Malta’s ancient temples

Tarxien Temples, Malta

Tarxien Temples, Malta

In the morning of our last day in Malta, we boarded another hop on-hop off tour bus. We stopped briefly again Valleta to take in the the warm sunny weather in the capital one last time before we head back to New York, which we heard was harassed with biting winds and enough snow for a snow day in some school districts. We enjoyed the final serene stroll along the serene main walkway that was still lightly peppered with confetti, champagne bottle bits, and other New Years remains.

Hal Saflieni Hypogeum, Malta

Hal Saflieni Hypogeum, Malta

Later we reached Tarxien, where some temples accidentally discovered during the construction of a few houses at the beginning of the 20th century are situated. With the temples dating from 3500BC, the site was quite fascinating to visit. But we had no idea what was in store for us. The main reason why we were in the area was because at 12pm, we had a tour to Hypogeum. I wasn’t looking forward for this because I went on line at 7am on December 30 to buy tickets for this tour (believe me when I say there’s cutthroat competition for tickets); the effort to painfully depart from my warm bed at 6:15 and embark on a bumpy, cold bus for 30 minutes was worth it million times. We were all looking forward to this because Hypogeum isn’t in any way just another temple you visit and say “oh that was pretty neat”: it’s an entire experience that’s magnitude of incredibility and brilliance cannot be mentally recreated without having been there. Hypogeum was discovered at the beginning of the 20th century and dates from 3500-2500BC. It is a necropolis where over a span of 1000 years about 7000 people were buried underground in chambers carved into rock under the ground. At the height of Hypogeum‘s activity, corpses were being thrown in and then broken as they were pushed further into these small chambers by new corpses. The entire structure has a lot of rooms that were dug and chiseled so perfectly and efficiently that they looked like they were built with modern archeological equipment; out in open air, not underground; and from multiple slabs of stone, not from the enormous stretch of mass just below the surface.
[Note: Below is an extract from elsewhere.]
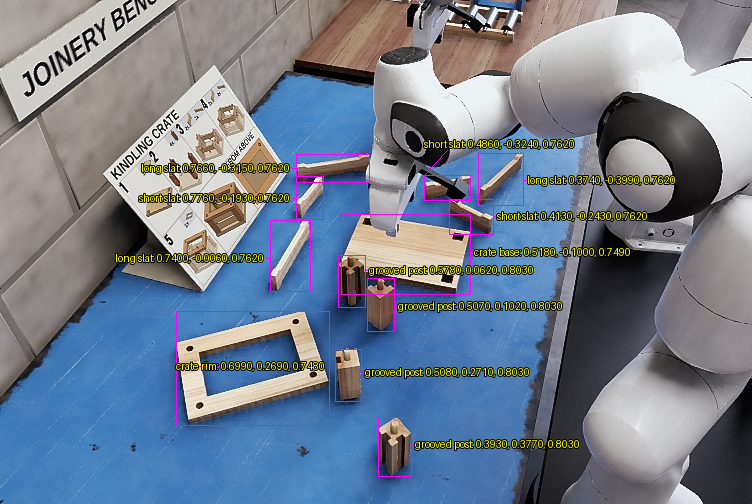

When you reach the sacred room you find yourself in a temple with doors opening in various other rooms. The doors places have regular pillars on top of which is the classical horizontal slab and on top having the roof with different levels of unneeded support. But these are not added as separate pieces like you would do over the ground but everything was carved in the one huge hill of underground rock like a majestic sculpture of humongous proportions. The air inside is circulated through vents that would create good conditions to preserve the ocher paintings on the ceiling. The audioguide has also a sensible sound track embedded with the explanations that was created by a Maltese music artist that creates an intriguing atmosphere augmented by the dimming lights timed with the visitors to conserve the colors and to protect from algae accumulation on the walls.
The entire experience gives a sense of awe like in no other place in the world all the 10 visitors being speechless and still immersed in the experiment at the exit after about 45 minutes. Unfortunately, but for understandable reasons, no photo or videos are allowed, all luggage being locked out at the entrance in the Hypogeum.

Marsaxlokk, Malta

Marsaxlokk, Malta

In the afternoon the buses started to run every hour, instead of every 30minutes that gave us time for a longer than needed lunch in Tarxien. The bus, passing through Victoriossa for a scenic shot at Senglea Point, brought us to Marsaxlokk a charming fishing village with a large harbor full of colored boats surrounded by restaurants serving fish advertised as “caught by our husbands”.

Mnajdra temples, Malta

Mnajdra temples, Malta

For the last stop we skipped Blue Grotto and we stopped at the impressive temples of Hagar Qim and Mnajdra, megalithic constructions of huge slabs some of them of over 4 meters tall, well preserved and maintained, overlooking the sea where the sun was setting in dramatic clouds.
The return bus dropped us in Sliema where we found another great Maltese restaurant with rabbit, fish and great pasta and walked all the way to Gzira, a nice walk on the beautiful promenade by the sea. In the morning we had to pack in the dark because the hotel building had another blackout and had the taxi bringing us to the low key Malta International airport where we walked on the tarmac with all the other passengers to board the plane to Munich.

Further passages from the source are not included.